UK armed forces lawyer

Emma Norton, a British lawyer specialising in service personnel's rights, is the Director of the legal charity, the Centre for Military Justice, , a charity she founded in 2019 with Des James, the father of Pte Cheryl James who died at Deepcut Barracks, and retired Brig John Donnelly, the former head of Army Personal Services Group. She was the head of legal case work at Liberty, an advocacy group. She has represented many female soldiers who have had their claims of sexual assault ignored or mishandled, as well as bereaved families of women in the armed forces. She acted for three of the four Deepcut families whose children died amid allegations of bullying, abuse and neglect at Deepcut barracks between 1995 and 2001. She sits on the Human Rights Committee of the Law Society.

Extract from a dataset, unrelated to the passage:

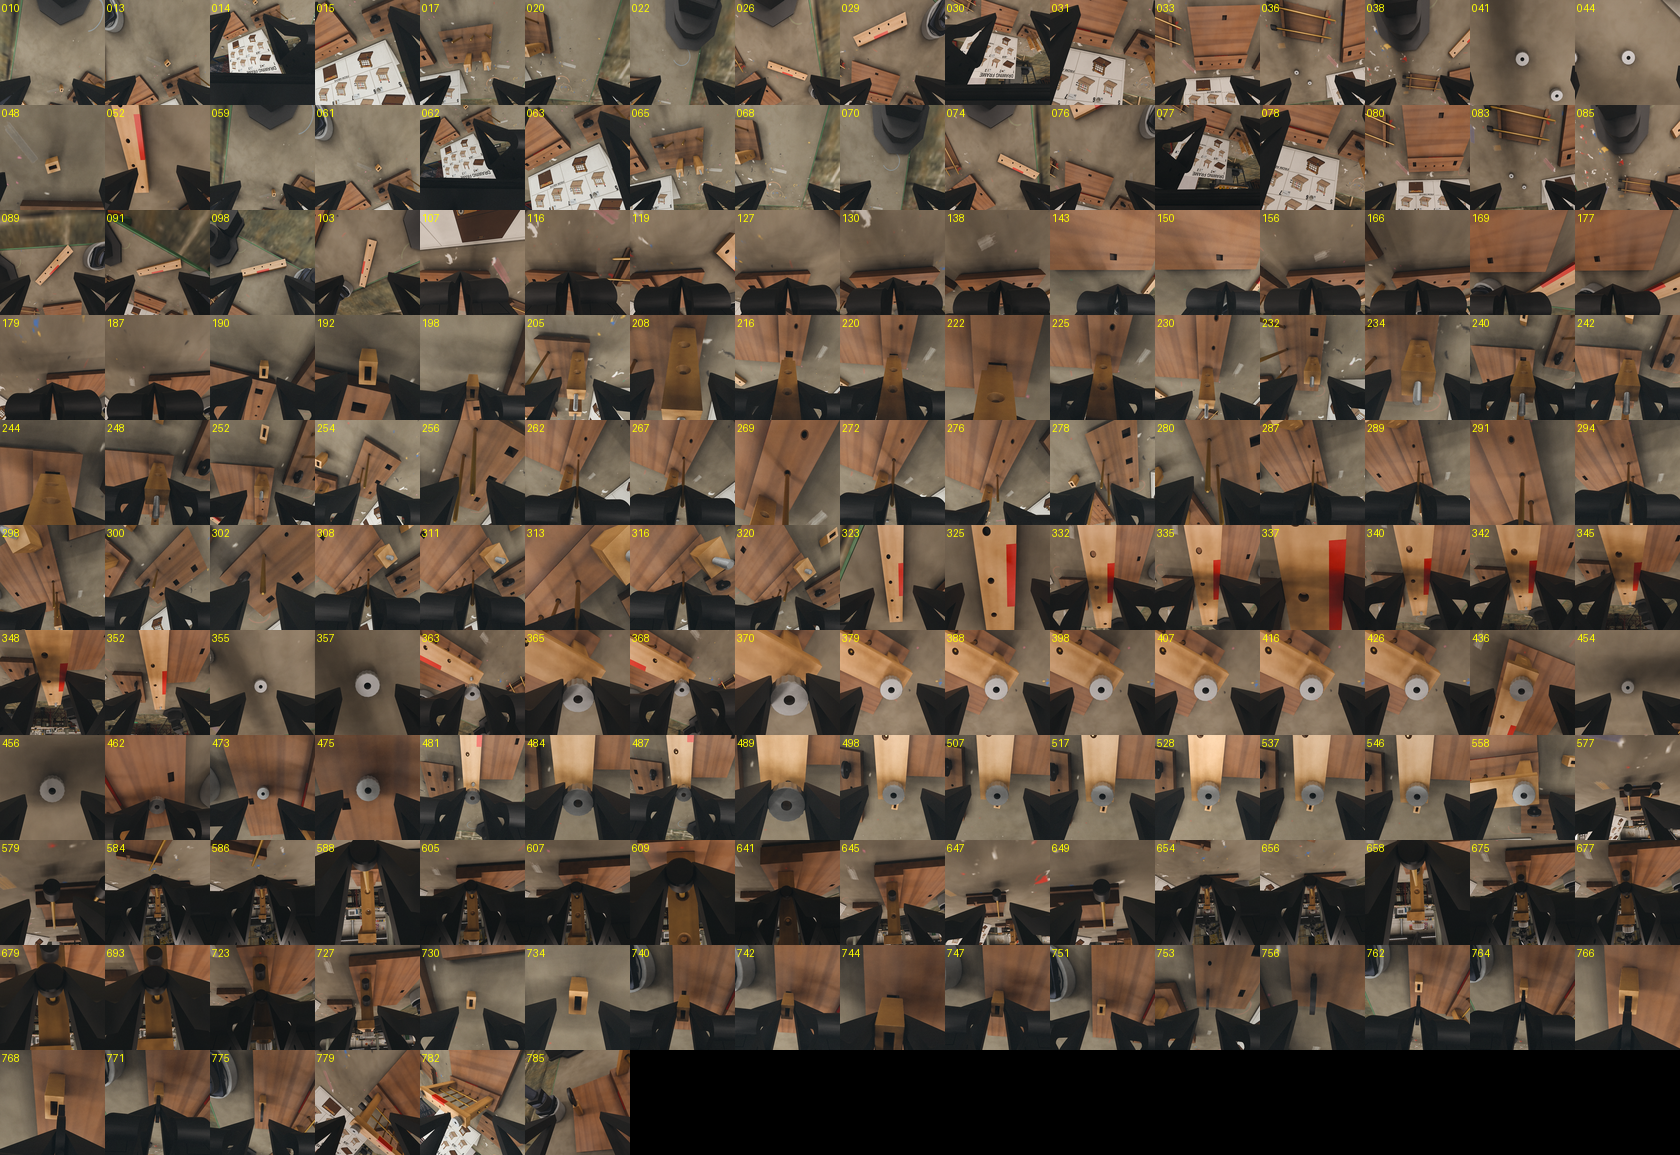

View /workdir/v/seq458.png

Norton represented the family of the late Jaysley Beck, a gunner in the British Army who died after sexual assault and sexual harassment. An inquest into Jaysley's death found that the Army's failings in the handling of Jaysley's sexual assault allegation contributed to her death . She acted for former soldiers Kerry-Ann Knight and Dwight Pile-Gray who experienced serious racial discrimination in the Army, and the sisters of Cpl. Anne-Marie Ellement at the inquest into her death, where the coroner ruled that an alleged rape and bullying were factors in her suicide. She also represents the family of the late Pte Tony Harrison, a young paratrooper murdered by the IRA in 1991 in their efforts to secure accountability for his killing. . She lectures twice a year at the Defence Academy on human rights, discrimination and the armed forces.